Besides oil, India will face inflationary pressures from other imported items. India depends on Russia for defence, fertilisers and potash. “About 90% of the spare parts for our army tanks are from Russia. So, there is a lot of trade ties with that country which is now hit with sanctions at so many levels. This will certainly have inflationary pressures in the country,” said the treasury head of a mid-sized public sector bank.
One currency that has been deeply impacted is the rouble, which has shed a third of its value after sanctions were imposed against Russia by the Western countries. The free-fall of the rouble could not be halted by the $640 billion of reserves Russia’s central bank had built over the years as the sanctions included the freezing of its assets by the US, the European Union, the UK and Canada. Several Russian banks were also barred from global payments system SWIFT.
Cast under the shadow of Western sanctions, India is exploring bilateral trade with Russia in terms of rupee-rouble agreement. This will be at a time when the rupee has appreciated against the rouble, but how the West will take to this is unknown at this stage.
The third worry is a long trail of weak equity markets left behind by the war. FPIs have been deserting the equity and bond markets, since the US Federal Reserve decided to increase interest rates and more sharply after the Russian invasion of Ukraine.
“Dollar shortage and the rise in the dollar index are inter-connected.

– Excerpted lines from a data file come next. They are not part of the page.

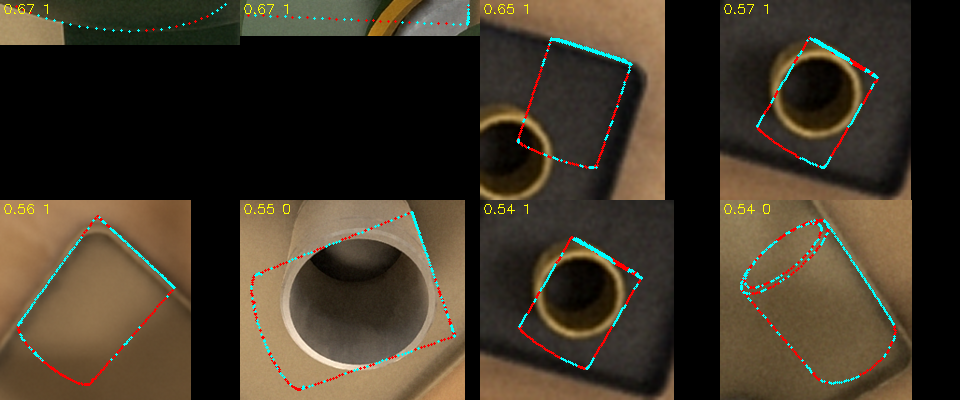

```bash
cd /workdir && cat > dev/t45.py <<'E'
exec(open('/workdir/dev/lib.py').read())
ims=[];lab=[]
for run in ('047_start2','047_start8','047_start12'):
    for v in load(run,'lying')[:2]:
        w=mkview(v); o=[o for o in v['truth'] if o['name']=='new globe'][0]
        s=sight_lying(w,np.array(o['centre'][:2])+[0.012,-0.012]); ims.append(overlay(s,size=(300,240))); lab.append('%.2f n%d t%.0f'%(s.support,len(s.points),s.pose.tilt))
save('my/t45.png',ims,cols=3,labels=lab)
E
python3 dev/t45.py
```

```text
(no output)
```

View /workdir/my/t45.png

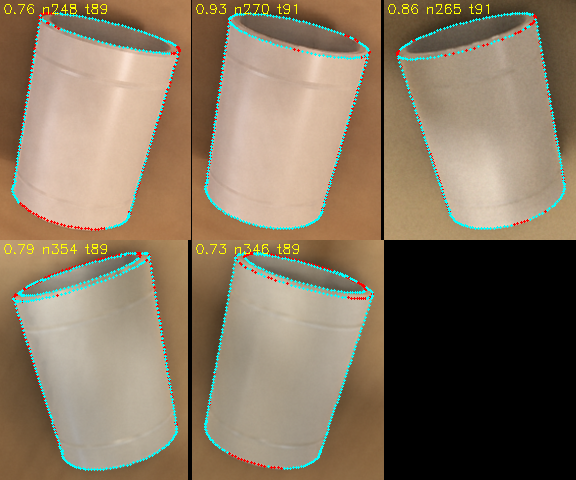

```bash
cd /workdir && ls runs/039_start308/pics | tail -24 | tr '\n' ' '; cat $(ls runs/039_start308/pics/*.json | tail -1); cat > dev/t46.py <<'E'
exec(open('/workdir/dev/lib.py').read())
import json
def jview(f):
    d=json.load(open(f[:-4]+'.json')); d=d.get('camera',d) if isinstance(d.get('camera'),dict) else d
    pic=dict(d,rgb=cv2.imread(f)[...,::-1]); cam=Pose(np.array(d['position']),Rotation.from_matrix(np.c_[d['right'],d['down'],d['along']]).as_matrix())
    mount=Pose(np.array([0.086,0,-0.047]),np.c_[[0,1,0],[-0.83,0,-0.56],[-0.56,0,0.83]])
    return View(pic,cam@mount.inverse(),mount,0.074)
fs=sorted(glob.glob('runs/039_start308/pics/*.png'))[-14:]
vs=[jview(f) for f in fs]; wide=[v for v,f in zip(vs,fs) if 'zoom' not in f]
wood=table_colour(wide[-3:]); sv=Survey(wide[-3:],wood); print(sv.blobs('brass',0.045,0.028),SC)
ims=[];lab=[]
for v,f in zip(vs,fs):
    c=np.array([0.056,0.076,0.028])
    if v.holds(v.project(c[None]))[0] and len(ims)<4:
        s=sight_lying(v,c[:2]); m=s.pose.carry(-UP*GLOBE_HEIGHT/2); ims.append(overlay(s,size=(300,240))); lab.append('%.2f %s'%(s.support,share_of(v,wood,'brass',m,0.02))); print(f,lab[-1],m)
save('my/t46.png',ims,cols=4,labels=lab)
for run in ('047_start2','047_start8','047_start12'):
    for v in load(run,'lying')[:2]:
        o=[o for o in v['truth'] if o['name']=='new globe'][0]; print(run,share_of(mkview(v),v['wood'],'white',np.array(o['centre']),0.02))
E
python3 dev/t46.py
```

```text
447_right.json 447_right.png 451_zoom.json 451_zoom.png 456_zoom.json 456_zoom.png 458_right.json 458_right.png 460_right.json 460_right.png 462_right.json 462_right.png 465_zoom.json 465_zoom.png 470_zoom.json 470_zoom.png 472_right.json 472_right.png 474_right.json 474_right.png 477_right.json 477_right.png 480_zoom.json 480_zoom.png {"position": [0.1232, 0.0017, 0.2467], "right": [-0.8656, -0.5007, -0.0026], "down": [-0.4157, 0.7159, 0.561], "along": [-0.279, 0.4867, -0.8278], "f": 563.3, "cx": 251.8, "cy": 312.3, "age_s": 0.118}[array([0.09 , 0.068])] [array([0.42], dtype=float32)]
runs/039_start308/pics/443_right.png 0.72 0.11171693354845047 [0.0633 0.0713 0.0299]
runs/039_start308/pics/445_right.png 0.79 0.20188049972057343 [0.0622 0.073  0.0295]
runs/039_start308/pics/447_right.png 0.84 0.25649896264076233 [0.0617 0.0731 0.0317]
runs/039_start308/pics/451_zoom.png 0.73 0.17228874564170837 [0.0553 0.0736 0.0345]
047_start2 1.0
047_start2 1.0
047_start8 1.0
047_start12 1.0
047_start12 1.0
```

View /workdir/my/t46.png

Many international funds who have investments in Russia and also Europe have suffered deep losses and are forced to sell in other markets to pare their losses. In India, the FPIs have sold $2.3 billion since March 1. And outflows for the 11 days of war could have easily crossed $3 billion,” said Banerjee.
The war in Ukraine and the collective will of the Western countries to punish President Vladimir Putin’s Russia with sanctions has made one thing clear: the Indian rupee will toss around this way and that for some time, at least.